The batter of ridge gourd dosa is made with rice and flavored with methi seeds, coriander seeds, chili, tamarind pulp, jaggery and freshly grated coconut. The  right amount of tanginess, spiciness and fresh aroma of coriander seeds gives a trickle to your taste bud. You can adjust the spiciness as per your taste. This dosa doesn’t require any fermentation before preparation. The texture and taste of ridge gourd dosa makes it very different than other any other regular dosa. It’s not as crispy as other regular dosas however it taste really awesome. Traditional recipe does not include Quinoa in the dosa however I have added it give a slight twist. My kids are very picky eater and they doesn’t like any vegetable which they can see, so I generally grind the vegetable and mix it in batter.  My kids loved ground ridge gaurd dosa. Goes well when served with hot cup of tea as breakfast.

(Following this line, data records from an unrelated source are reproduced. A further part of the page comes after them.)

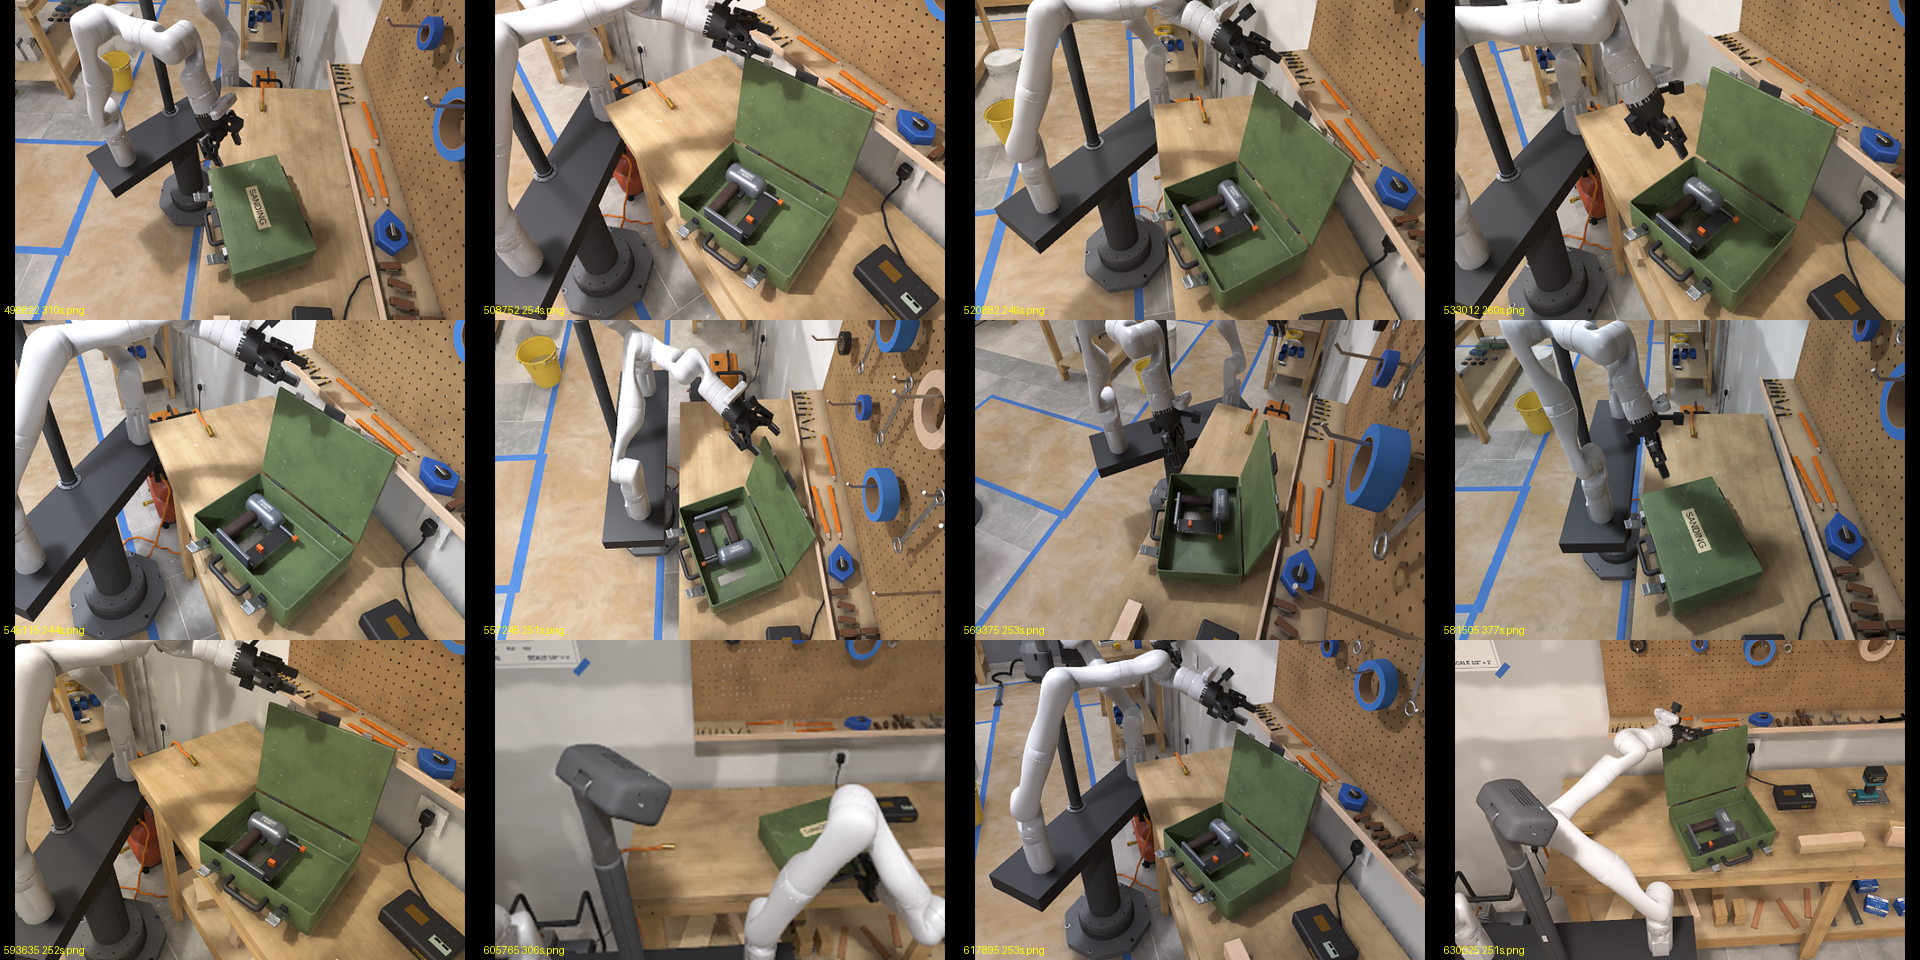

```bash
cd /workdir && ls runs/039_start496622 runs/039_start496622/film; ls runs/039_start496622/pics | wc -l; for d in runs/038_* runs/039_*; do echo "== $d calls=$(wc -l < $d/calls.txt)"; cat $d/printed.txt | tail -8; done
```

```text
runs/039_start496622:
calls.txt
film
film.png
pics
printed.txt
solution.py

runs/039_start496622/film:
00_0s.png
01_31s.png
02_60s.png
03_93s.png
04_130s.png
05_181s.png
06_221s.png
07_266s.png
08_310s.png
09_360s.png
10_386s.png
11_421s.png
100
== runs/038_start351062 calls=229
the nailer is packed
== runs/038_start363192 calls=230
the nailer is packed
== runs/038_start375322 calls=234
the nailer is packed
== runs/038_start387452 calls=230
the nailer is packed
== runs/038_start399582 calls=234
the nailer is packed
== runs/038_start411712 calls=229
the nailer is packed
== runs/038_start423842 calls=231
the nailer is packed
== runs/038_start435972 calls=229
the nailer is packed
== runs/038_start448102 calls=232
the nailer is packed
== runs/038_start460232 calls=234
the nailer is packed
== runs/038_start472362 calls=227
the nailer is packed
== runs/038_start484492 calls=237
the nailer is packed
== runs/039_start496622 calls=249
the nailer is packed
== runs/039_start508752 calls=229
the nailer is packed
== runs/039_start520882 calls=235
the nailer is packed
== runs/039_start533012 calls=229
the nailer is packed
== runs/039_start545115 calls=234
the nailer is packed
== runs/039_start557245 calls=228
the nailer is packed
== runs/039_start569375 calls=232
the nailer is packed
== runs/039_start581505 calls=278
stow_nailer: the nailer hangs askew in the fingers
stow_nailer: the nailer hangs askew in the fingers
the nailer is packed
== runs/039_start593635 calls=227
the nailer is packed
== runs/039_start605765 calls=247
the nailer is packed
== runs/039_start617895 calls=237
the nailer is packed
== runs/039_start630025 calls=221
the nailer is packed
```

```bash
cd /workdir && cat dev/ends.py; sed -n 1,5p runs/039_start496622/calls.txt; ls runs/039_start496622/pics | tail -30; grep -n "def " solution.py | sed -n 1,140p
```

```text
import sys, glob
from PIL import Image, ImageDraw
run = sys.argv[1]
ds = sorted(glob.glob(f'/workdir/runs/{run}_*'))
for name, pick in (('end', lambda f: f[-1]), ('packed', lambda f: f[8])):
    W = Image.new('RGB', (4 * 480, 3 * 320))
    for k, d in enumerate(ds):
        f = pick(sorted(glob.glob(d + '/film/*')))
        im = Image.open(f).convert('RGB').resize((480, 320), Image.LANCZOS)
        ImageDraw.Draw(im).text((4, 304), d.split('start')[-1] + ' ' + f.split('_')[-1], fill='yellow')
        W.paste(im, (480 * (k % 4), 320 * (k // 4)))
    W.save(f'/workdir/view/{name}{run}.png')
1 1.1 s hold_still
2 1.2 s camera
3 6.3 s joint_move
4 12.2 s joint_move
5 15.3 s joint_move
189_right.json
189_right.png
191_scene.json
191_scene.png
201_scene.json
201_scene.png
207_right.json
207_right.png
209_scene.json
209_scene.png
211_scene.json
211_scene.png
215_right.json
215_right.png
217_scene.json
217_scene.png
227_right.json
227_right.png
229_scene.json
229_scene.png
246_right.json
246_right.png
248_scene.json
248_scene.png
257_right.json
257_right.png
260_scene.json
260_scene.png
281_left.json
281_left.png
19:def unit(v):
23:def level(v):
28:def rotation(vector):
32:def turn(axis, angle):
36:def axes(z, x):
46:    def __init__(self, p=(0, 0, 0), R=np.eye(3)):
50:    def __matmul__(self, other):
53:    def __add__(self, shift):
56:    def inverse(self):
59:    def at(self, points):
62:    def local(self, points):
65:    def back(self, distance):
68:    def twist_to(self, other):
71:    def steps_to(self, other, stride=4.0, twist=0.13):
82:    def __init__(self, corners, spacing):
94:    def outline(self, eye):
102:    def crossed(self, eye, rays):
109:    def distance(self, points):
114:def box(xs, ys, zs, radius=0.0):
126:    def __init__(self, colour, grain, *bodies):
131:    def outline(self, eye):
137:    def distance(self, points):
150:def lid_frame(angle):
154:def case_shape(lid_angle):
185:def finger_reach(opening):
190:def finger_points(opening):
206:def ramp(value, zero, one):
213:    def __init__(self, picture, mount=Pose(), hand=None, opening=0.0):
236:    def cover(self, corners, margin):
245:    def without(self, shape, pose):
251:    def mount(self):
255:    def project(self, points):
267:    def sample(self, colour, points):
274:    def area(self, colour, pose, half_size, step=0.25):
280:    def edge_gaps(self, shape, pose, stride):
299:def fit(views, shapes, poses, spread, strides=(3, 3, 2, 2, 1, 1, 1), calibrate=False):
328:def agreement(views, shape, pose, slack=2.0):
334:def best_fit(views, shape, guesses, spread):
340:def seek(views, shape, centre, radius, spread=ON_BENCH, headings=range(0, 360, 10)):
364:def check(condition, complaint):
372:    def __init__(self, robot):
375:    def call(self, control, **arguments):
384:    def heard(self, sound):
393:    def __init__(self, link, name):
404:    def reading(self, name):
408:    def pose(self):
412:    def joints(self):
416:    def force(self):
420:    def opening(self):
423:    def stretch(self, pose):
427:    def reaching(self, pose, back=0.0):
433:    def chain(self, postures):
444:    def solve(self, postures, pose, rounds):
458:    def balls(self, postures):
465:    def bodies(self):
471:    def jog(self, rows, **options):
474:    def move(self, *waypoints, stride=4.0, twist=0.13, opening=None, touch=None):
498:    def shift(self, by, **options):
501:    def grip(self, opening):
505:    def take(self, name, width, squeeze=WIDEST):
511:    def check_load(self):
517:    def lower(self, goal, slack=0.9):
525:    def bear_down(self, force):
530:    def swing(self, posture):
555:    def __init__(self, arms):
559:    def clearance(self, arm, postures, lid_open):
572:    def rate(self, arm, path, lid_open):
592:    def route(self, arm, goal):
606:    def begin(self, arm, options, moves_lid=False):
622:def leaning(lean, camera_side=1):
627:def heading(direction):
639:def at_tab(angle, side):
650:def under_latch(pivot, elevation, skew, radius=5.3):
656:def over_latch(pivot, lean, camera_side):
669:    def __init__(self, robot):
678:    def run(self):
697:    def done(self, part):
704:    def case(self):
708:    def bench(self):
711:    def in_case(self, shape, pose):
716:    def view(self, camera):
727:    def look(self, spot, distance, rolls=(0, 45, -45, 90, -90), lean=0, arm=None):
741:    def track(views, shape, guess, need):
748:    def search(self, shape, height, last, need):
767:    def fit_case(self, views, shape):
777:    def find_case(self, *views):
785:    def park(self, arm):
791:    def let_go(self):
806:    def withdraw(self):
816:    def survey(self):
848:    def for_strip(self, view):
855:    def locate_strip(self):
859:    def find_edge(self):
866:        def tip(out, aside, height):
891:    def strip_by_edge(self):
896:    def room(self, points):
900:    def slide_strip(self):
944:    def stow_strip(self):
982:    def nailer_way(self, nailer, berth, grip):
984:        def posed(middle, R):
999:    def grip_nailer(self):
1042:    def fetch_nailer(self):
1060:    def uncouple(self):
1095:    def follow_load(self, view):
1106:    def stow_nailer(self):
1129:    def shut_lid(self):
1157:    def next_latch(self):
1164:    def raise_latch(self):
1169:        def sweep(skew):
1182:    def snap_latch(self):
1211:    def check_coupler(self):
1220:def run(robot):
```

I learnt about this dosa from one my friend Akhila Ramakrishna as she prepared it for dinner when we visited her place. She is really a good cook especially Mangalore special foods. I am very thankful to her for sharing this recipe with me which helped me posting it on my blog site.

Homemade Rasam Powder

Rasam is a south Indian lentil soup flavoured with tamarind, tomatoes and rasam powder. Rasam can be served as a soup or as a side for white rice. Rasam powder is easily available in Indian grocery store however fresh homemade rasam powder gives a wonderful taste and aroma to your rasam. The rasam powder is made with blend of Indian dry roasted spices. In southern part of India, people make rasam powder or any spices mix in a bulk and it comes in various varieties. You can adjust the spiciness by adding chili & black pepper corn in this recipe as per your choice.

Masala Dosa

Masala dosa is a one of the popular breakfast dish in southern part of India, however loved across the India. There are varieties of dosa recipes like plain dosa, paper dosa, rava dosa, ragi dosa, mysore masala dosa and so on. This recipe is traditional and made with main ingredients as urad daal and rice. Masala dosa is all time favorite of my family. Generally masala of masala dosa is made of potato and onion, however in this recipe I have given a small twist by adding bell pepper to the same which gives a little different taste and flavor. Masala dosa goes very well with sambhar and coconut, peanut or tomato chutney. The recipe requires preparation a day before you want to make Masala Dosa.